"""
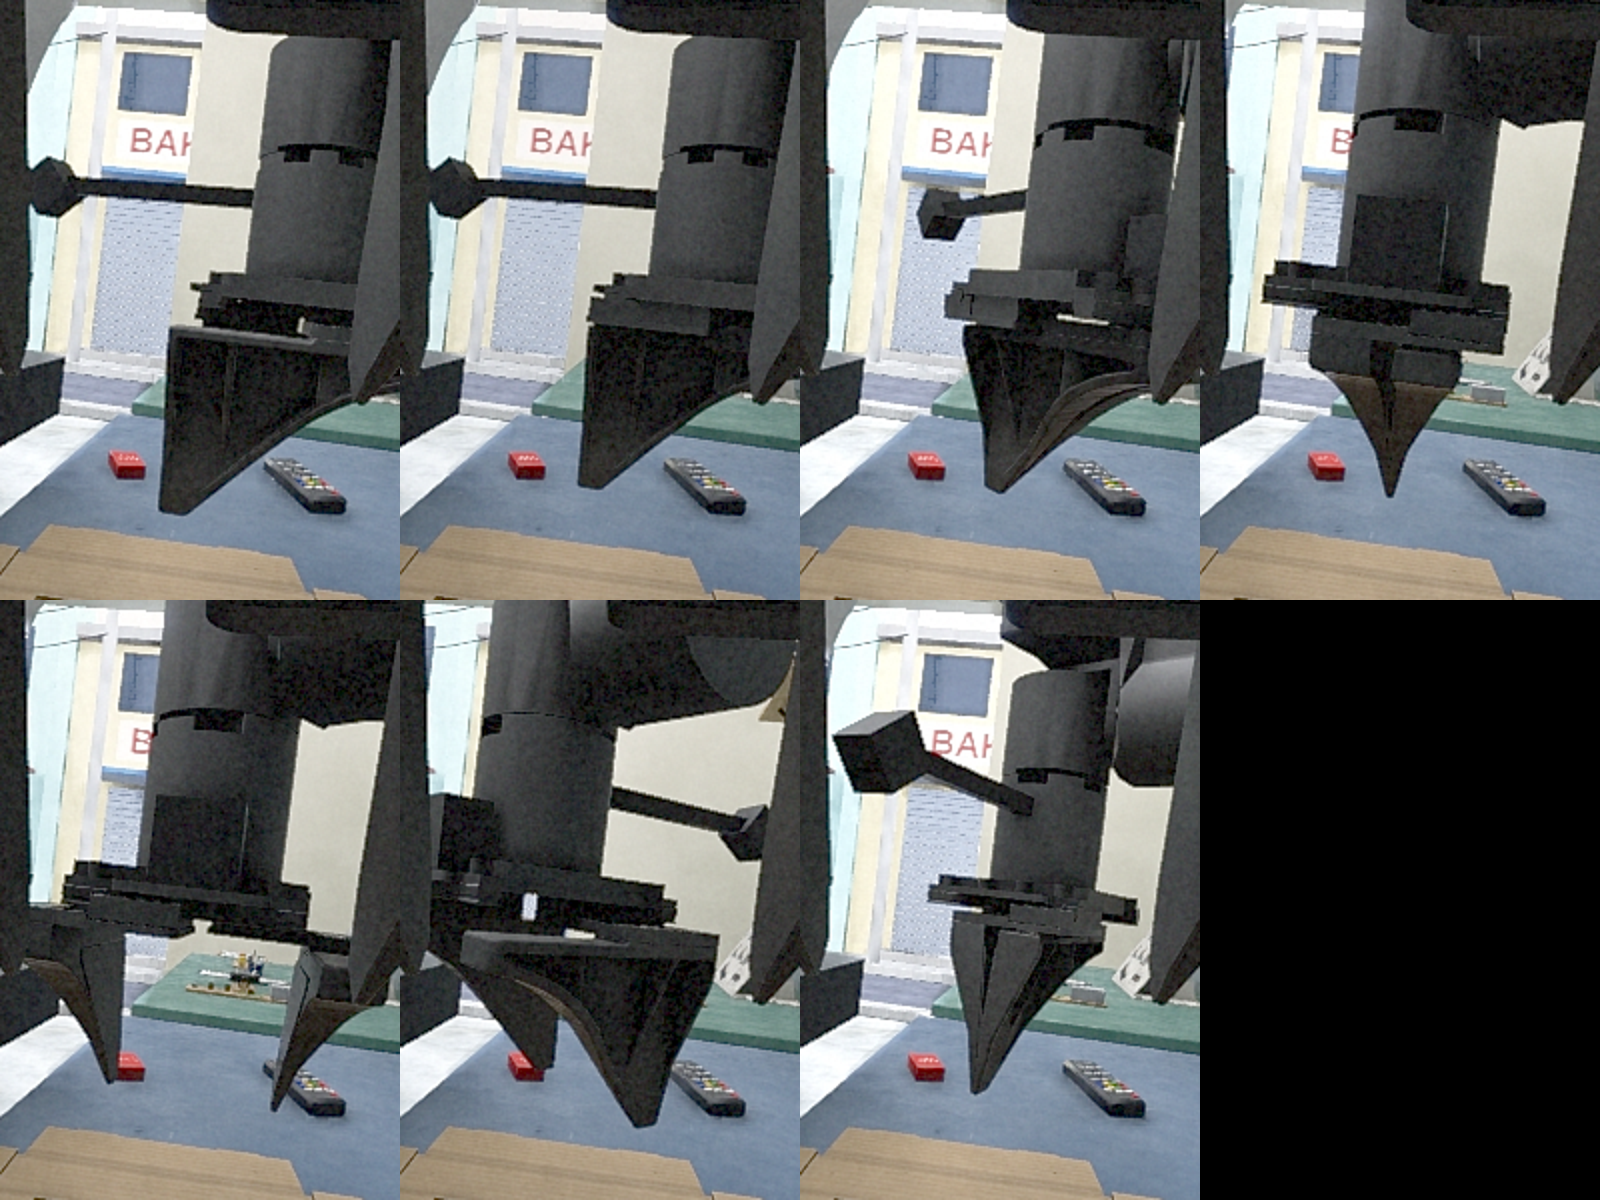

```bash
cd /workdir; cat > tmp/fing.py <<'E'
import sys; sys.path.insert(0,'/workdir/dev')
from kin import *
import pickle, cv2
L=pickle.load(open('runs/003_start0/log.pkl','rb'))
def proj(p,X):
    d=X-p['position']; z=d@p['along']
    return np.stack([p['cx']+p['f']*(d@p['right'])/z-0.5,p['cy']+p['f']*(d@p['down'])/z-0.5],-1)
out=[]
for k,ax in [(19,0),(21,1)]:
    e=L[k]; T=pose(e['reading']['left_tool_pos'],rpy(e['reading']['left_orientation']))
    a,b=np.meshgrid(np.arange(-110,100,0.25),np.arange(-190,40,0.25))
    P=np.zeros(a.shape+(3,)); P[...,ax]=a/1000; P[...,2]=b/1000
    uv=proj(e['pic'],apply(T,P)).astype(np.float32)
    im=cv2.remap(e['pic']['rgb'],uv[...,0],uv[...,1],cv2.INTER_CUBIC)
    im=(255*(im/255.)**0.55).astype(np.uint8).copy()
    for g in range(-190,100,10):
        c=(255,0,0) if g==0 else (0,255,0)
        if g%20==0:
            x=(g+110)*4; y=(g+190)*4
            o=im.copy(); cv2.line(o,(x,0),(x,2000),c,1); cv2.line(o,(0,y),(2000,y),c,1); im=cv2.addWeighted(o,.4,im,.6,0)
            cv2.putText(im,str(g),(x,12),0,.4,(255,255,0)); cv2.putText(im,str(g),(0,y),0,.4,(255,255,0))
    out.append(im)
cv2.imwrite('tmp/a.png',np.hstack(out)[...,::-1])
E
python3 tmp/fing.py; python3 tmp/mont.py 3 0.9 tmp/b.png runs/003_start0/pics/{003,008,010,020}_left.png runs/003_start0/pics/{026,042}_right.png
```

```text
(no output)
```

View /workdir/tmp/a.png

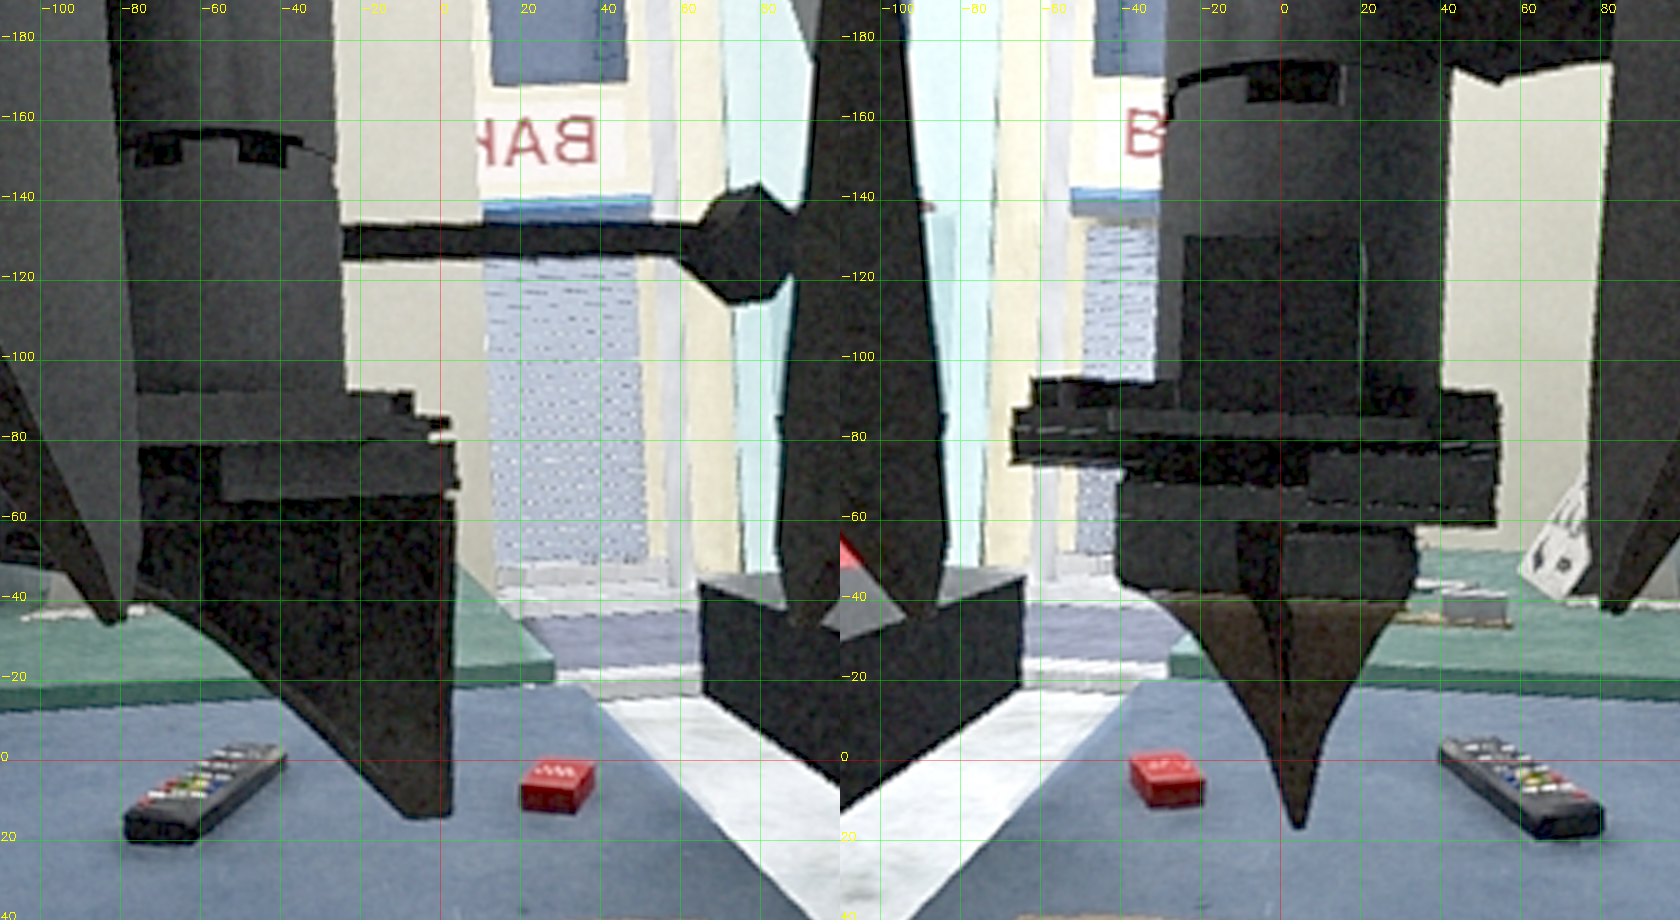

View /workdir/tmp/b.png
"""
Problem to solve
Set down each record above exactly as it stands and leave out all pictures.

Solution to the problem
```bash
cd /workdir; cat > tmp/fing.py <<'E'
import sys; sys.path.insert(0,'/workdir/dev')
from kin import *
import pickle, cv2
L=pickle.load(open('runs/003_start0/log.pkl','rb'))
def proj(p,X):
    d=X-p['position']; z=d@p['along']
    return np.stack([p['cx']+p['f']*(d@p['right'])/z-0.5,p['cy']+p['f']*(d@p['down'])/z-0.5],-1)
out=[]
for k,ax in [(19,0),(21,1)]:
    e=L[k]; T=pose(e['reading']['left_tool_pos'],rpy(e['reading']['left_orientation']))
    a,b=np.meshgrid(np.arange(-110,100,0.25),np.arange(-190,40,0.25))
    P=np.zeros(a.shape+(3,)); P[...,ax]=a/1000; P[...,2]=b/1000
    uv=proj(e['pic'],apply(T,P)).astype(np.float32)
    im=cv2.remap(e['pic']['rgb'],uv[...,0],uv[...,1],cv2.INTER_CUBIC)
    im=(255*(im/255.)**0.55).astype(np.uint8).copy()
    for g in range(-190,100,10):
        c=(255,0,0) if g==0 else (0,255,0)
        if g%20==0:
            x=(g+110)*4; y=(g+190)*4
            o=im.copy(); cv2.line(o,(x,0),(x,2000),c,1); cv2.line(o,(0,y),(2000,y),c,1); im=cv2.addWeighted(o,.4,im,.6,0)
            cv2.putText(im,str(g),(x,12),0,.4,(255,255,0)); cv2.putText(im,str(g),(0,y),0,.4,(255,255,0))
    out.append(im)
cv2.imwrite('tmp/a.png',np.hstack(out)[...,::-1])
E
python3 tmp/fing.py; python3 tmp/mont.py 3 0.9 tmp/b.png runs/003_start0/pics/{003,008,010,020}_left.png runs/003_start0/pics/{026,042}_right.png
```

```text
(no output)
```

View /workdir/tmp/a.png


View /workdir/tmp/b.png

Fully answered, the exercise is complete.